Ben Laden on line
Le virus est un microbe qui infecte les êtres vivants. Il peut aussi, depuis quelques années, s´attaquer aux systèmes informatiques. Mais ce qu´on savait moins, c´est que le virus peut n´être qu´un cheval de Troie, un moyen efficace d´entrer dans votre ordinateur pour le contrôler. C´est en effet ce qui vient d´arriver avec ces courriels qui prétendent offrir des images du suicide d´Oussama Ben Laden et qui contiennent en fait un cheval de Troie, virus permettant à des hackers, pirates informatiques, de prendre le contrôle à distance de l´ordinateur infecté, a averti la société anti-virus Sophos. «Cette fois, déclare Graham Cluley, consultant senior pour Sophos, les pirates et les fabricants de virus semblent s´adresser à la curiosité morbide des gens et à leur appétit d´informations sur la guerre contre le terrorisme.»
Ainsi, via Internet, tous les ingrédients des spécialistes des films d´horreur et des recettes des médias sont réunis : mettre du sang à l´affiche ou à la une pour attirer les gogos, voyeurs et autres spectateurs avides de sensations fortes. Internet n´est qu´un média comme les autres. Il peut aussi bien nous inviter à la réflexion et au savoir que nous plonger dans les scènes de voyeurisme dont raffolent les cinéphiles ou les internautes, avec cette particularité qu´Internet peut échapper au contrôle direct des gouvernements et des patrons de presse.
N´importe quel individu ou groupe peut créer un site et balancer ce qu´il désire sur la toile.
Tout comme on peut vendre, acheter, payer, transmettre des informations, des données et des images via le web, dans un cadre tout à fait légal, il offre également aux réseaux de mafia ou de terrorisme la possibilité d´échanger des renseignements, de blanchir de l´argent ou d´organiser des attentats à l´autre bout de la planète, arrivant à déjouer par mille et une ruses la vigilance des banquiers ou des services de sécurité.
Au moment où, par exemple, se multiplient les enlèvements et les exécutions en Irak, Internet apparaît comme un formidable moyen de propagande pour les groupuscules affiliés aux différentes tendances qui luttent contre les forces de la coalition. Il a suffi que le gouvernement philippin cède au chantage pour voir se multiplier les kidnappings.

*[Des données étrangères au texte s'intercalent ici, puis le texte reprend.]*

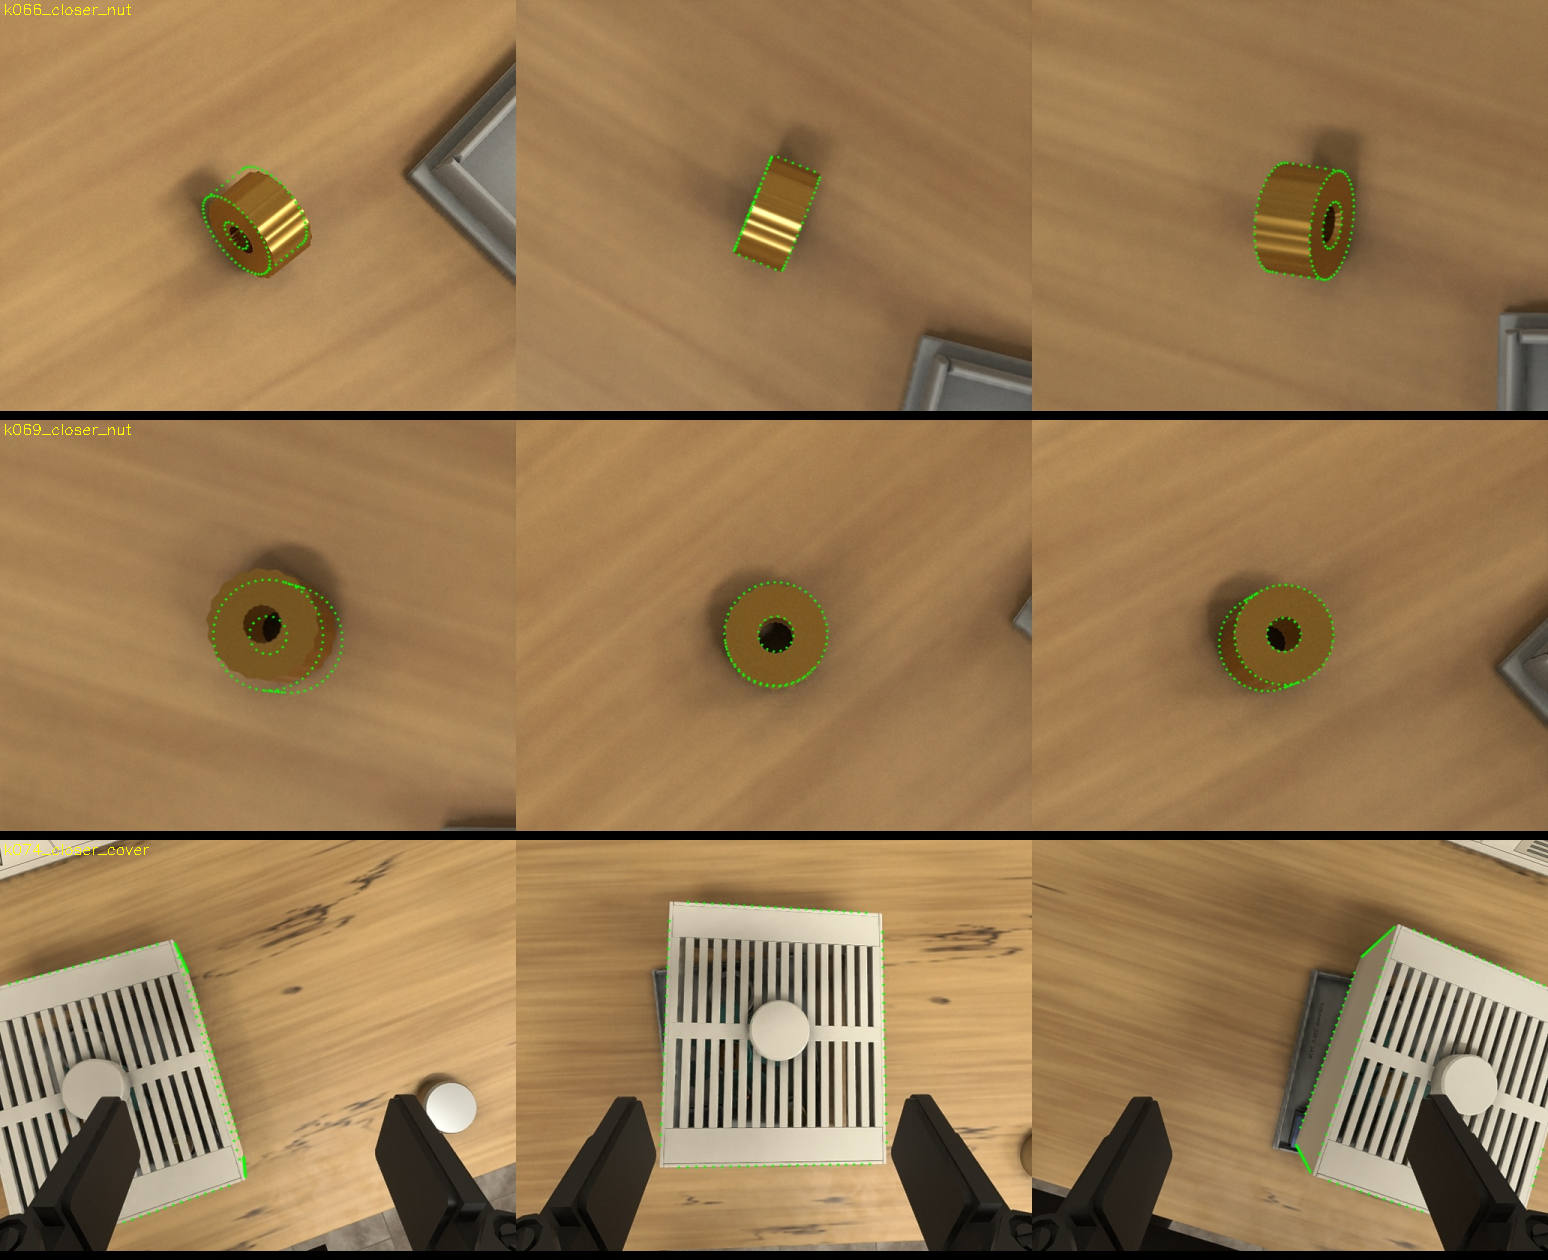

Le fait même que ce nouveau virus informatique utilise à la fois le nom de Ben Laden et l´idée de son suicide est un indicateur de l´efficacité de ce double leurre: la mort virtuelle de l´homme qui a organisé les attentats du 11 septembre et qui a fait trembler l´Etat le plus puissant du monde est associée, dans l´esprit des inventeurs du virus «le Hackarmy», à la spectacularisation des pulsions morbides qui sommeillent en chacun des internautes. La référence au cheval de Troie, une guerre qui remonte à plus de trois mille ans et qui est racontée dans l´Illiade d´Homère, veut tout simplement dire que ces pulsions ne sont pas nouvelles, mais qu´elles sont portées par l´homme depuis la nuit des temps.

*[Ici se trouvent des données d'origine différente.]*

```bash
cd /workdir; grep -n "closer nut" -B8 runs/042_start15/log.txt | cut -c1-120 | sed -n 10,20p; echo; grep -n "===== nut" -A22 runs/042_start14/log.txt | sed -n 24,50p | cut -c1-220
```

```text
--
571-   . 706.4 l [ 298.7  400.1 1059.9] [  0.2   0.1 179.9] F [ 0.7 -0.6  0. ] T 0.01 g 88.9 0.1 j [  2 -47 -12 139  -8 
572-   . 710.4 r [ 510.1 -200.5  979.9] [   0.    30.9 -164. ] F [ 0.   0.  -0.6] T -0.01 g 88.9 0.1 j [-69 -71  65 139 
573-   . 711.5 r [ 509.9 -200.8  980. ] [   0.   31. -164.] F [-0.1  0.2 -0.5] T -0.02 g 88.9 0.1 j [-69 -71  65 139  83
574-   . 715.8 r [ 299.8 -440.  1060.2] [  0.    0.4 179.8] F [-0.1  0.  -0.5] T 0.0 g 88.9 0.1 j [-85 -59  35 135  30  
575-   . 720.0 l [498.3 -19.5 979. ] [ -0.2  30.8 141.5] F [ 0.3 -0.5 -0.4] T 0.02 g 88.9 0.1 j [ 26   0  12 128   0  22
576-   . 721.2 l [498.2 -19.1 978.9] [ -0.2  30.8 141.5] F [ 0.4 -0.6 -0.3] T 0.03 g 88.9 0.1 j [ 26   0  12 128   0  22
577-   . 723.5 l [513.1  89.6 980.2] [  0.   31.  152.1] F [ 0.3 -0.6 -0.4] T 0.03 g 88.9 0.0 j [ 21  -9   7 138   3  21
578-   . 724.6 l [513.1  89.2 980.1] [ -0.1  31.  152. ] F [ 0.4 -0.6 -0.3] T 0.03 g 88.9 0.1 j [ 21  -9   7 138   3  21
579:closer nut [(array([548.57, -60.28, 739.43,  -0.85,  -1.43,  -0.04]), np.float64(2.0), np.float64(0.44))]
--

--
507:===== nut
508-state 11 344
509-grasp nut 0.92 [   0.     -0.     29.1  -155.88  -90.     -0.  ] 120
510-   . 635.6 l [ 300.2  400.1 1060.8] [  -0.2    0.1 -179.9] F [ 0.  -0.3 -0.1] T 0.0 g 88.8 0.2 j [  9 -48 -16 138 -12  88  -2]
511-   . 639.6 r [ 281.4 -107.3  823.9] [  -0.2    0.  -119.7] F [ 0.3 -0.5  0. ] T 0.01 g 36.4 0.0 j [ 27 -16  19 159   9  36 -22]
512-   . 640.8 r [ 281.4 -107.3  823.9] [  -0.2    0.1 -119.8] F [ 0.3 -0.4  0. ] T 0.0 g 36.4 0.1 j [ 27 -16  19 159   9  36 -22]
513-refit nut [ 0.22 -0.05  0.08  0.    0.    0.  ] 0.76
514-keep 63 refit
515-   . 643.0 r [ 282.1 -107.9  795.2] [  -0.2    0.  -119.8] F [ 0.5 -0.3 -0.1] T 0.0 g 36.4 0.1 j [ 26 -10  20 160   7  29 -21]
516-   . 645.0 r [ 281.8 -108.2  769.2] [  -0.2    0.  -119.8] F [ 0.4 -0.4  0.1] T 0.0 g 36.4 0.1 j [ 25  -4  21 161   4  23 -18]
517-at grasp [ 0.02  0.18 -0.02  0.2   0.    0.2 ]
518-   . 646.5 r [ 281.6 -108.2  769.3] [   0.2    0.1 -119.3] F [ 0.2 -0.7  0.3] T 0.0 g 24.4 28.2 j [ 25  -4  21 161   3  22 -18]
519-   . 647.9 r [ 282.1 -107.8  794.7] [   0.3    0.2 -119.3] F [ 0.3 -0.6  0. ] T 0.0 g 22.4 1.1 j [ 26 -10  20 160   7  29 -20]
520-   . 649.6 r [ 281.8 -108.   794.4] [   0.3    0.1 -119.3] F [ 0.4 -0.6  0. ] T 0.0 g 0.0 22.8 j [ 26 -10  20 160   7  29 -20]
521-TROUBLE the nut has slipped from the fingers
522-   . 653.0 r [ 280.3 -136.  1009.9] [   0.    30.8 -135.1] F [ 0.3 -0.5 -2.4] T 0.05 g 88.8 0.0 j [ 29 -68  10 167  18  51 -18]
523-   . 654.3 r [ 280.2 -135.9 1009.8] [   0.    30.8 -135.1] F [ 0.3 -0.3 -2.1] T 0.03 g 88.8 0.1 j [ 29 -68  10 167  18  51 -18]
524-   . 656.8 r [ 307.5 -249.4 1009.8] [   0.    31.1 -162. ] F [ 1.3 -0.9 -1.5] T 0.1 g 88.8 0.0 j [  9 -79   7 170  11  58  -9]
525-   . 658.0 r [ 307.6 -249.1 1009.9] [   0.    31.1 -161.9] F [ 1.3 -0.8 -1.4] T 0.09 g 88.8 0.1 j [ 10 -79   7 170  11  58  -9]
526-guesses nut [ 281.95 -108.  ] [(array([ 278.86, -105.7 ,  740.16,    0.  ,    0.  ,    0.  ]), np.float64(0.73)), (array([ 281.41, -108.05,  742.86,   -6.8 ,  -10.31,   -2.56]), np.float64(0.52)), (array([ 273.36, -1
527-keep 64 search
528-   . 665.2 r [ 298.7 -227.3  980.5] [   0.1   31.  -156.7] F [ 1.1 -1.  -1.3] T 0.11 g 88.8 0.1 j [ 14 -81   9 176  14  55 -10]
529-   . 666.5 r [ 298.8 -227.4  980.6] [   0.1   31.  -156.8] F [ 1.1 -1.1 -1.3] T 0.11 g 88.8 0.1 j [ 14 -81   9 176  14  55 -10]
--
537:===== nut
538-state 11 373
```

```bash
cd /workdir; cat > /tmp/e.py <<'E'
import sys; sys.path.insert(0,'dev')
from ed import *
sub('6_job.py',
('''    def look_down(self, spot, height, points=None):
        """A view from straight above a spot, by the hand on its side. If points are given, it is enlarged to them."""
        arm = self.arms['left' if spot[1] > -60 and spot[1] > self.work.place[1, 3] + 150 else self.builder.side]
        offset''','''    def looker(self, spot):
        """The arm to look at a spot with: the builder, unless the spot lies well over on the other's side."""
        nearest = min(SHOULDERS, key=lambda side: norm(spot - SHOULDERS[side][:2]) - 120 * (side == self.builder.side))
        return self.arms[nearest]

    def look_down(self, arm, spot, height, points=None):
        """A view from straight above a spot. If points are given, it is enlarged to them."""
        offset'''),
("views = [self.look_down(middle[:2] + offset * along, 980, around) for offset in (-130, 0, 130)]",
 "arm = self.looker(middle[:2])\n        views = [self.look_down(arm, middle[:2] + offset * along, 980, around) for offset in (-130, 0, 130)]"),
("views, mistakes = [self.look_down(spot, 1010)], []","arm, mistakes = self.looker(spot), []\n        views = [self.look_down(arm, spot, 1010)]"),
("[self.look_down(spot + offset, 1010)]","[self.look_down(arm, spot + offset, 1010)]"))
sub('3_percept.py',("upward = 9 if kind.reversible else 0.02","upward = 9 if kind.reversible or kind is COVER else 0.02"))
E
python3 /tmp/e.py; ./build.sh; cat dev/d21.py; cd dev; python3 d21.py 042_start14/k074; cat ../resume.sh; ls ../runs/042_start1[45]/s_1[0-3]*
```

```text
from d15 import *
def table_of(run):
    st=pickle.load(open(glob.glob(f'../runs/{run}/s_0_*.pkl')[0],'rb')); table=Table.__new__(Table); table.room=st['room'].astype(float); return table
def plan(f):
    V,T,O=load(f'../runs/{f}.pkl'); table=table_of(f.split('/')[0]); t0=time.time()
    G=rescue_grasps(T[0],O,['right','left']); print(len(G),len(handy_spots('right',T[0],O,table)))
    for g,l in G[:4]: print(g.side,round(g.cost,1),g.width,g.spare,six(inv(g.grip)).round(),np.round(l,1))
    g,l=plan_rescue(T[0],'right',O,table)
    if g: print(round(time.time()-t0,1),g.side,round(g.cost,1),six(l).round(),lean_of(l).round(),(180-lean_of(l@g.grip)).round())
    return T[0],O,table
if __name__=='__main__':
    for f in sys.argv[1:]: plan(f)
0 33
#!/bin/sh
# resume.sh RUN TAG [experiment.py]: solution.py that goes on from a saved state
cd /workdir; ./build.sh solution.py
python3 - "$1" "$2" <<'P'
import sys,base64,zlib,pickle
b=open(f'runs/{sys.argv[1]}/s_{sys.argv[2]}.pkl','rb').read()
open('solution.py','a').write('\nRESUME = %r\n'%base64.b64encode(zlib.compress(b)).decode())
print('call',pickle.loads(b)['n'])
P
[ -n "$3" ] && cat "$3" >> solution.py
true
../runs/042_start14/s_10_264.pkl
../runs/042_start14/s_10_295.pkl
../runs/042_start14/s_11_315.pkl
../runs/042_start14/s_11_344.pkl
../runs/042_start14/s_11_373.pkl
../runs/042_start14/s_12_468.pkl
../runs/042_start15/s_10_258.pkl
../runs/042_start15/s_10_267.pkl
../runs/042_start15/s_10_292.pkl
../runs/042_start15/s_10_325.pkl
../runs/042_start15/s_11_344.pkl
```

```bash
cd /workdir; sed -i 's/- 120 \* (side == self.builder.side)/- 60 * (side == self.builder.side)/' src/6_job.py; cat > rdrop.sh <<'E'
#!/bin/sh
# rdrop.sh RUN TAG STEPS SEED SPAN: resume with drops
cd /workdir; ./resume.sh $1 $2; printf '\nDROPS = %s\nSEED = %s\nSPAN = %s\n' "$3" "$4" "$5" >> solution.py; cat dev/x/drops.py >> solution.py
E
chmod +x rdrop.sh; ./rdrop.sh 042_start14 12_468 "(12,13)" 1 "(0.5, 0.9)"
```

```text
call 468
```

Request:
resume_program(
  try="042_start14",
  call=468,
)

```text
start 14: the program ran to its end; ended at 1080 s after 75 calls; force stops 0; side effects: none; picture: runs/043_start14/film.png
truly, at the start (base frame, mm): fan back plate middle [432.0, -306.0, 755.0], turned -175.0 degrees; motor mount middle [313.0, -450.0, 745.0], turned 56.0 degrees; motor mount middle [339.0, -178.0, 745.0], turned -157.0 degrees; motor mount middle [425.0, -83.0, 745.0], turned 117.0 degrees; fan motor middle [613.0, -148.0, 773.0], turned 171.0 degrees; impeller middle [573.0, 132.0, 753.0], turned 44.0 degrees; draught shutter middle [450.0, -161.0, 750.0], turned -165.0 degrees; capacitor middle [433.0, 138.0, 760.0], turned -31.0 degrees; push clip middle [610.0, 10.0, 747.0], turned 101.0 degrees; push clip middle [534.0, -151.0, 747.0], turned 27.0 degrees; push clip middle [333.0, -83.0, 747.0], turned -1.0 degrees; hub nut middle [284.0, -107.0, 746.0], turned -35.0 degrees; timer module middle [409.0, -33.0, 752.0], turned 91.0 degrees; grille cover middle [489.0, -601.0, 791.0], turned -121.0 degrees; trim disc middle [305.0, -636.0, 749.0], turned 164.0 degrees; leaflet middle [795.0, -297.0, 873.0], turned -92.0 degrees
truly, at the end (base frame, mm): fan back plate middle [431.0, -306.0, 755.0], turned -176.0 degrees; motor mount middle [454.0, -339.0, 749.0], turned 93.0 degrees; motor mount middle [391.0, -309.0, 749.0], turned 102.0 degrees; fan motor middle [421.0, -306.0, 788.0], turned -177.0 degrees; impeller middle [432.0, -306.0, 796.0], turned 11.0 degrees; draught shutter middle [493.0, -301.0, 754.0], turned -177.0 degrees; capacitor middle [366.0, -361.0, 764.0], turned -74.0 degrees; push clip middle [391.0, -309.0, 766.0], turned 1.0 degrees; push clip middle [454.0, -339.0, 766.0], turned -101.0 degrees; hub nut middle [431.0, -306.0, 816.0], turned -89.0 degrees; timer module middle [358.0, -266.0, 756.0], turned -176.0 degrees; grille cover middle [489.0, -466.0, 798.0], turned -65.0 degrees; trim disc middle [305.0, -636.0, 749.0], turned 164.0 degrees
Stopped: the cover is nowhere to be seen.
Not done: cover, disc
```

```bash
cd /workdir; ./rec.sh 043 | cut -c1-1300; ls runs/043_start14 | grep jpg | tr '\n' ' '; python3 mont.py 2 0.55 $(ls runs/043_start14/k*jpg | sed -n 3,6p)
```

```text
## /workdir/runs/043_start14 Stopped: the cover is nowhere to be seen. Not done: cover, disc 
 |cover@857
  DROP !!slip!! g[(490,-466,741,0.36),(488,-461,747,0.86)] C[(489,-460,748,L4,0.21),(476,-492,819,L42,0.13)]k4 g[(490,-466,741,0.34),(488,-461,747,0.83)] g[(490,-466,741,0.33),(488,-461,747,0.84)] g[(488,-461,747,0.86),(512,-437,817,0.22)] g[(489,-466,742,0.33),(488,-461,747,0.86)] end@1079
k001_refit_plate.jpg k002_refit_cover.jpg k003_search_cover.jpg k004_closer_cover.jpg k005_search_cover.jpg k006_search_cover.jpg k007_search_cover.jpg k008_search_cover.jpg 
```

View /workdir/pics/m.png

Tout comme les anciens pirates écumaient les mers en quête de navires à détrousser, les nouveaux surfent sur le web en cherchant des ordinateurs à contrôler, des réseaux à pénétrer, des banques de données à piller. A ce qu´il paraît, la Nasa elle-même et le Pentagone, réputés être les endroits les plus sécurisés de la planète, ont été la cible de ces pirates d´un nouveau genre. Le plus curieux, c´est qu´il suffit de peu de chose pour qu´un petit génie de l´informatique se lance dans une tentative de piraterie, et que nul n´est à l´abri, en quelque endroit de la planète que ce soit.